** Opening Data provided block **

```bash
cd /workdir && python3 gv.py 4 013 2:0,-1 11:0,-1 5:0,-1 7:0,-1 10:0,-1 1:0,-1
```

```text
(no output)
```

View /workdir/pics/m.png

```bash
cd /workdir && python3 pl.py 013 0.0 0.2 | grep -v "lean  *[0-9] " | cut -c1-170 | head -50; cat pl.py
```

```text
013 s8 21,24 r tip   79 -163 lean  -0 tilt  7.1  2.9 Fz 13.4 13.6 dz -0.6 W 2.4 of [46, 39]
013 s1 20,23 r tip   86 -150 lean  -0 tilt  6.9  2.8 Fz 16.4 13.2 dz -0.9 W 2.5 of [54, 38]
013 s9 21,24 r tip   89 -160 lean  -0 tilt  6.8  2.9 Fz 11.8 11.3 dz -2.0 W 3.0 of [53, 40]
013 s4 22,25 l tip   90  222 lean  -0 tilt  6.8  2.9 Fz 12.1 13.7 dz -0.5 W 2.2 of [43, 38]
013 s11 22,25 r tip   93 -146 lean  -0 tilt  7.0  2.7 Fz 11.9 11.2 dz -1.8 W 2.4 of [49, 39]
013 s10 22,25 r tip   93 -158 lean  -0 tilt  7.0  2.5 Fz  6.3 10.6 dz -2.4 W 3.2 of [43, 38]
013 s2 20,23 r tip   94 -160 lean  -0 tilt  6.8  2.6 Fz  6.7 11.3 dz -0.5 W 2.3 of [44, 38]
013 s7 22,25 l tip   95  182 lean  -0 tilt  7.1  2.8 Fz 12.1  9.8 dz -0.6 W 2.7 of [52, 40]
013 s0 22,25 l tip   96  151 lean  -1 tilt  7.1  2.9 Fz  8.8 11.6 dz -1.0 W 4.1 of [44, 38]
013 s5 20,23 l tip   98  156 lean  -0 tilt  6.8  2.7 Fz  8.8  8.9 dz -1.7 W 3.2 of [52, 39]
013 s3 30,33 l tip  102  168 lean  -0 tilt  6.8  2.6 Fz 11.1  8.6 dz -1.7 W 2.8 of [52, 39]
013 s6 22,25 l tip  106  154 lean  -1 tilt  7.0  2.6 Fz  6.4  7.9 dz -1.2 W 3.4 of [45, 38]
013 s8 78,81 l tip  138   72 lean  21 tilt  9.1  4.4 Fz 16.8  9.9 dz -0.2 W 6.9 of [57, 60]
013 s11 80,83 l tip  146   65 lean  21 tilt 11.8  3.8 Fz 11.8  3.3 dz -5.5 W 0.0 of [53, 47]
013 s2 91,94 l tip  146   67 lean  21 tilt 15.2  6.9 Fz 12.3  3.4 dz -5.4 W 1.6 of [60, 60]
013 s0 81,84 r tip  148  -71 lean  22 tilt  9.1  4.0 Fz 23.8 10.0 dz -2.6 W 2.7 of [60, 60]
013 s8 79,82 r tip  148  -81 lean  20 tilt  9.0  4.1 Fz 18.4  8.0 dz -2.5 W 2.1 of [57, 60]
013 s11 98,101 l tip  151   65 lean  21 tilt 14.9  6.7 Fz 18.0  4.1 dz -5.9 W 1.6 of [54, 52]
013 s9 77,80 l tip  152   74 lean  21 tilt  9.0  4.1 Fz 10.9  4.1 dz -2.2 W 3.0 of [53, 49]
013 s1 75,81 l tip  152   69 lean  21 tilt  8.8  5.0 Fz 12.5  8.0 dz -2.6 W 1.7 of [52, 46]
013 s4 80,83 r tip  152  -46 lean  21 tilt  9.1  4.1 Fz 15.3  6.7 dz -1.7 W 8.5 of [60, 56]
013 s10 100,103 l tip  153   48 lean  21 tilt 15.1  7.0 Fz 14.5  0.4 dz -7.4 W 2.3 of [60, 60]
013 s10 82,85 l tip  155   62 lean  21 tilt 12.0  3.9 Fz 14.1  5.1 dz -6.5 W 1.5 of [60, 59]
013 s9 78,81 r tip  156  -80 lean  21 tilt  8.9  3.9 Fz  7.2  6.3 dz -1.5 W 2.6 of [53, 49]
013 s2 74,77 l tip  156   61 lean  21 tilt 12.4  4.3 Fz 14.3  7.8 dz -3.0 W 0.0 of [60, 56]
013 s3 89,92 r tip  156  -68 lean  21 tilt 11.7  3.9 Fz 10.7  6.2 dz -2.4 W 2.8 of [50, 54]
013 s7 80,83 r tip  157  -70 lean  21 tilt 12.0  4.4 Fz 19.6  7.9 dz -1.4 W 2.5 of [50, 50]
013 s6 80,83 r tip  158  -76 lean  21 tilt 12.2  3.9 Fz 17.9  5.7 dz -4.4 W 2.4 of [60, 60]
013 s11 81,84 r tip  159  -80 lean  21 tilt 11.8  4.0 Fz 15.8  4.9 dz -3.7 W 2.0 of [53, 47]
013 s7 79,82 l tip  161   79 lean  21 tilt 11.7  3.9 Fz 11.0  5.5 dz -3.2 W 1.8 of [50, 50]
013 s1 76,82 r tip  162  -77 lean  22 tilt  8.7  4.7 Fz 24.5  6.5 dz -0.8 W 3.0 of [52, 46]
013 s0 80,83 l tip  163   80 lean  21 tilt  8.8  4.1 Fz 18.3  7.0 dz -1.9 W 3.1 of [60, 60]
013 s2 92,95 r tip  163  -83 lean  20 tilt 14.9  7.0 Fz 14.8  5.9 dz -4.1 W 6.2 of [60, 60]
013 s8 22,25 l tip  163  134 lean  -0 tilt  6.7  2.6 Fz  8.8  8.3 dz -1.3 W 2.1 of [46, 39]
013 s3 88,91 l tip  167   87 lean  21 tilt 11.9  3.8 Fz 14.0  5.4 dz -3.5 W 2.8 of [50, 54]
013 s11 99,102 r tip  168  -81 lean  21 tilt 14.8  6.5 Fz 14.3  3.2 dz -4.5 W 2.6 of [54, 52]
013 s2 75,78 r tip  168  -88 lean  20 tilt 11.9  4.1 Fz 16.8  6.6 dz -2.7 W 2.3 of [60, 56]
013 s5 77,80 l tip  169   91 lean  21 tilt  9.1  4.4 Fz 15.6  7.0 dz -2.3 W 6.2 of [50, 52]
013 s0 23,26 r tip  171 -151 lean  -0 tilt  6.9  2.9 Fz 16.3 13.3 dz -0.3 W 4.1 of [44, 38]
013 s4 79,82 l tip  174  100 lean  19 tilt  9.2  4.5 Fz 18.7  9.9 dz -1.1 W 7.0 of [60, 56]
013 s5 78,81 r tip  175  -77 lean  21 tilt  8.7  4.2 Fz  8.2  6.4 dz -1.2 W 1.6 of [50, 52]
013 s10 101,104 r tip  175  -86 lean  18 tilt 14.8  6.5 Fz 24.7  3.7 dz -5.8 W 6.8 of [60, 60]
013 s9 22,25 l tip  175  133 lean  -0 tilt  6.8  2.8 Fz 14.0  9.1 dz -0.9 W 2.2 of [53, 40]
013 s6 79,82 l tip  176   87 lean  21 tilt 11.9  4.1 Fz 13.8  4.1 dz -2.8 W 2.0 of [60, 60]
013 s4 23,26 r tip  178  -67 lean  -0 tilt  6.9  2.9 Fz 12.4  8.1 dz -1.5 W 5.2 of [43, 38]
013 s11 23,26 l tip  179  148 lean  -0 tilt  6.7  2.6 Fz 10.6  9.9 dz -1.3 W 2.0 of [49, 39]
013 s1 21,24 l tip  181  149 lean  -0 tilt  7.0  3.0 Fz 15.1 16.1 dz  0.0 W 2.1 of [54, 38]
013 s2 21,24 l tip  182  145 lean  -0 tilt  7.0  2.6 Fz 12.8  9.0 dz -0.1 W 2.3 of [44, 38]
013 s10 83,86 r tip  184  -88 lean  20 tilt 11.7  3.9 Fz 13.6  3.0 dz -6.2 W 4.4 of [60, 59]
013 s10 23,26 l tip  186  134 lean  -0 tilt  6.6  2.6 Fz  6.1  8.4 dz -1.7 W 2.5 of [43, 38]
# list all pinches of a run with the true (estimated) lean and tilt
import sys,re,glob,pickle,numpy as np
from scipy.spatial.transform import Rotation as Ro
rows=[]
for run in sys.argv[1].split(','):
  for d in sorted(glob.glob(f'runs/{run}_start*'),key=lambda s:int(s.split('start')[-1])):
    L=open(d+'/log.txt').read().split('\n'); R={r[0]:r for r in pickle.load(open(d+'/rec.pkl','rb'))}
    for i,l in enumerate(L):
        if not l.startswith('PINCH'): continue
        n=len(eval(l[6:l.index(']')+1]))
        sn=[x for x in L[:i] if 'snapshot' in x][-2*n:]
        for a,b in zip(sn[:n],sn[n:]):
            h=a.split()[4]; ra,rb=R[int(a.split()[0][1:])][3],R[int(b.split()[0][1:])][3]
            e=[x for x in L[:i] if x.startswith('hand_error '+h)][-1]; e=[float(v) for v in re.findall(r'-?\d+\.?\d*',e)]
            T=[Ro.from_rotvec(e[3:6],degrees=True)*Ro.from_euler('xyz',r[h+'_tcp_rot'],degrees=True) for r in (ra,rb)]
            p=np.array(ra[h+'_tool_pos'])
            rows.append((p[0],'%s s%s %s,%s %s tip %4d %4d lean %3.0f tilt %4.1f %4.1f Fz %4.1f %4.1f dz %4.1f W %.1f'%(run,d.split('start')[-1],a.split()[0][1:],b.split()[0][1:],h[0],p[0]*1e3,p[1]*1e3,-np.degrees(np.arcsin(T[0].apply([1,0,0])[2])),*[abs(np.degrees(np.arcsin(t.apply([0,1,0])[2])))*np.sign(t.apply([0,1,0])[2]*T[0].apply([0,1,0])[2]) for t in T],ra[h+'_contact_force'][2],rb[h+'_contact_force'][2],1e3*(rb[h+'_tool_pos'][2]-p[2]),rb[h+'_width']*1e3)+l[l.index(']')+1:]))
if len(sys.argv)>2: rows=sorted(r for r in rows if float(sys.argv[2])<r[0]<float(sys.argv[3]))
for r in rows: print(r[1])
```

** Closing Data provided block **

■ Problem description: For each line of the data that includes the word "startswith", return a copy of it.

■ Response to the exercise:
        if not l.startswith('PINCH'): continue
            e=[x for x in L[:i] if x.startswith('hand_error '+h)][-1]; e=[float(v) for v in re.findall(r'-?\d+\.?\d*',e)]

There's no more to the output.